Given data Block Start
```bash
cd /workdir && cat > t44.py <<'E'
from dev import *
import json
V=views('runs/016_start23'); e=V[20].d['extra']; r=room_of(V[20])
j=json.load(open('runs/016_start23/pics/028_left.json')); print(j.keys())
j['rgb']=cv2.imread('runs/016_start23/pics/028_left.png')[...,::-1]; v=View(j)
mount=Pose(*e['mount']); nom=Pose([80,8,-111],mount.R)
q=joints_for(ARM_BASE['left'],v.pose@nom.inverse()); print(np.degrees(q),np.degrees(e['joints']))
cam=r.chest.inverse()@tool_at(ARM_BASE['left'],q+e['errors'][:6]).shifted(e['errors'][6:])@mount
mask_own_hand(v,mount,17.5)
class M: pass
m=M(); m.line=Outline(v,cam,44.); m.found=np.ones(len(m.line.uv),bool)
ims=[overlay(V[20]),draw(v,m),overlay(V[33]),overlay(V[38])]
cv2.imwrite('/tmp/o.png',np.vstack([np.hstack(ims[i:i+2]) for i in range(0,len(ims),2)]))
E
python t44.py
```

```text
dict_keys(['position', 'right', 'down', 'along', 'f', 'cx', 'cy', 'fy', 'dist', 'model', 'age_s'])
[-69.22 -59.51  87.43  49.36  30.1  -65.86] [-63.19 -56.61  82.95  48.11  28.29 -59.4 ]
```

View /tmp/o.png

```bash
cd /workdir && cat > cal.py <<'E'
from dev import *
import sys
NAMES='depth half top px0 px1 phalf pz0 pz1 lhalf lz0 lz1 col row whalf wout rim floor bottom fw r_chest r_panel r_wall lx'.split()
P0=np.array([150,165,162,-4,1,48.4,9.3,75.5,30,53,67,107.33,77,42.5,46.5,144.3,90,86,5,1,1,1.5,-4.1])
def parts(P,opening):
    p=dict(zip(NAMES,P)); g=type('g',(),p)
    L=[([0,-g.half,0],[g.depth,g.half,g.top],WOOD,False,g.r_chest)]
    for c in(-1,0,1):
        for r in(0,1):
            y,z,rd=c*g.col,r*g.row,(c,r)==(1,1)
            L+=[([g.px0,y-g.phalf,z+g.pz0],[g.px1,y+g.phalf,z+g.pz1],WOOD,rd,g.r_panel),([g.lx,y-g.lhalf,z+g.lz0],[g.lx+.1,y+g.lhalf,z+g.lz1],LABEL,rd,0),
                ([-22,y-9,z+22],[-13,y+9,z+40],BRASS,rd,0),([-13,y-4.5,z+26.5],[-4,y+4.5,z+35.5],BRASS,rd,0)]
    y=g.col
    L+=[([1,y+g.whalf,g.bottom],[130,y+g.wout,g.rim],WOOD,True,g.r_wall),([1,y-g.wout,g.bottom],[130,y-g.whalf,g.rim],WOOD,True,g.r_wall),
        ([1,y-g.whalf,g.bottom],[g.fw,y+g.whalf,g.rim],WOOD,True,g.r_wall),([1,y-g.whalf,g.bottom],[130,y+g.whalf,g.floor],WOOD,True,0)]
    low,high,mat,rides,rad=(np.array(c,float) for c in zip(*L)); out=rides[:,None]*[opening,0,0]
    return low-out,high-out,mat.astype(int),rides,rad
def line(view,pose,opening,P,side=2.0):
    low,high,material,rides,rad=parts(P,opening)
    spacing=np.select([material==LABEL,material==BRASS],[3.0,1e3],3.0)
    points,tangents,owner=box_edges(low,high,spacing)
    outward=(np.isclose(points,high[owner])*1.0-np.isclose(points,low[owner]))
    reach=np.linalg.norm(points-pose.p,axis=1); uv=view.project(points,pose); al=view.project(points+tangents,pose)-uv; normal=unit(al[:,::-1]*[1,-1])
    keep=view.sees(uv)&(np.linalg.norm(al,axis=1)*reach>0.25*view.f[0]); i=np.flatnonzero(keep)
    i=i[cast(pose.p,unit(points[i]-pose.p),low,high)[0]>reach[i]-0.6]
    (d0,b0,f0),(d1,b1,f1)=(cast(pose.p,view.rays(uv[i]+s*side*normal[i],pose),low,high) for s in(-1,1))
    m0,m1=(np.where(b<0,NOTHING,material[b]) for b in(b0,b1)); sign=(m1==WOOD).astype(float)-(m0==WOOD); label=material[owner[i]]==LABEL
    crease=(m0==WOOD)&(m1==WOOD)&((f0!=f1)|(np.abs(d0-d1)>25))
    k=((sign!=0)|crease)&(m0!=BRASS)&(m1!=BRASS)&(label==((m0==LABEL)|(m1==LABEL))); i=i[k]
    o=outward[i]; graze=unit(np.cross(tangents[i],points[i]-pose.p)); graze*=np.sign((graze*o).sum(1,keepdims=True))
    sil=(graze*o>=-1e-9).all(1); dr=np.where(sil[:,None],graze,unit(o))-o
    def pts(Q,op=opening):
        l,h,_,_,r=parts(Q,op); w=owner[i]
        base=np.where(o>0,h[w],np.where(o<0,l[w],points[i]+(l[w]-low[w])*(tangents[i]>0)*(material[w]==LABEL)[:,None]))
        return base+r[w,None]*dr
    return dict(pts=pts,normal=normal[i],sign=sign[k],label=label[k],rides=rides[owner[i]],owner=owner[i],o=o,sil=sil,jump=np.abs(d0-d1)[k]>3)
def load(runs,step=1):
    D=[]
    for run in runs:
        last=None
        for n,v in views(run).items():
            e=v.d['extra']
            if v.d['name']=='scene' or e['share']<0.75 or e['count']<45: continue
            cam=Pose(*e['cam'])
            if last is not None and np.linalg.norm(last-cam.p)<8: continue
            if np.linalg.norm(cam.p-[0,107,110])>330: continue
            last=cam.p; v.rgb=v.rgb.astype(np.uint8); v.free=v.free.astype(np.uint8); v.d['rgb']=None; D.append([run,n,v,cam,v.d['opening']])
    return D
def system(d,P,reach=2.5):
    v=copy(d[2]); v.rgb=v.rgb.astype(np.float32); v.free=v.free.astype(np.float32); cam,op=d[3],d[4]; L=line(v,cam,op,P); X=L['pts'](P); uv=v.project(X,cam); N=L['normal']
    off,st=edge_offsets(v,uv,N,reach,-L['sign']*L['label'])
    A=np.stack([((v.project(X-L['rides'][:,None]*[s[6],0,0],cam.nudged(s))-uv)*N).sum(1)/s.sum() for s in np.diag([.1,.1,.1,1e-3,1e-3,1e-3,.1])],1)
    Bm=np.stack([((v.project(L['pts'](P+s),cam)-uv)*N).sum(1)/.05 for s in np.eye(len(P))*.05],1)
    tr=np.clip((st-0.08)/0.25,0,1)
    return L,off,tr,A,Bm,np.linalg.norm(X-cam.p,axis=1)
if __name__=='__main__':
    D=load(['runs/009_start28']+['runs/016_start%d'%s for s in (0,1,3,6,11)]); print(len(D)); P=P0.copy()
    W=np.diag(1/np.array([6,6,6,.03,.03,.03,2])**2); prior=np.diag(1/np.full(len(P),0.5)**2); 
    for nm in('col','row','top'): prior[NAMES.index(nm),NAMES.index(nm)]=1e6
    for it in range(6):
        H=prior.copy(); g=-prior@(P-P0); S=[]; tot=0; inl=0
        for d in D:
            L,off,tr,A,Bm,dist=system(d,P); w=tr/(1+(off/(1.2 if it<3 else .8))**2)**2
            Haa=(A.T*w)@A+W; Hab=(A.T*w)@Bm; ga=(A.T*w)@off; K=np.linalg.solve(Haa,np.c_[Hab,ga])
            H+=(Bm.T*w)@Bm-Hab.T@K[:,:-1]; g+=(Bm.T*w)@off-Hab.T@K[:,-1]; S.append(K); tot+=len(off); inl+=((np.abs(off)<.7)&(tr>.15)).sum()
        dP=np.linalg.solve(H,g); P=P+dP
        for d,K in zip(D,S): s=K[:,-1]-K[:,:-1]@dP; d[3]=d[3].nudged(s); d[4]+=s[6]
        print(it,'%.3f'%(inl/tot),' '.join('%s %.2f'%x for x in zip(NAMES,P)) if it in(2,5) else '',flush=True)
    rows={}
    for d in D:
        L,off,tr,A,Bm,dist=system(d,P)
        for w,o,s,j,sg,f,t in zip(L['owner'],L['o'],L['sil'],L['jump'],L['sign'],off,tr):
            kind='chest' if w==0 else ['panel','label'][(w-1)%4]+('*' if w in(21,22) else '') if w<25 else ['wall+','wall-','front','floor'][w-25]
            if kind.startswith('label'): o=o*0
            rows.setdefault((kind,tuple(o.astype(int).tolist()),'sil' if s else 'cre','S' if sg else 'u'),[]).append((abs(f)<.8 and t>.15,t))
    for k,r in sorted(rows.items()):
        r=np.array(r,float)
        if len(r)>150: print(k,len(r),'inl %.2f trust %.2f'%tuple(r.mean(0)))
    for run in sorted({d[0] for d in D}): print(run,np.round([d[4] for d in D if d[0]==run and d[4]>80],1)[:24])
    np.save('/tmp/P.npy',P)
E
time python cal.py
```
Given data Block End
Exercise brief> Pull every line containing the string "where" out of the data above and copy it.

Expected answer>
    m0,m1=(np.where(b<0,NOTHING,material[b]) for b in(b0,b1)); sign=(m1==WOOD).astype(float)-(m0==WOOD); label=material[owner[i]]==LABEL
    sil=(graze*o>=-1e-9).all(1); dr=np.where(sil[:,None],graze,unit(o))-o
        base=np.where(o>0,h[w],np.where(o<0,l[w],points[i]+(l[w]-low[w])*(tangents[i]>0)*(material[w]==LABEL)[:,None]))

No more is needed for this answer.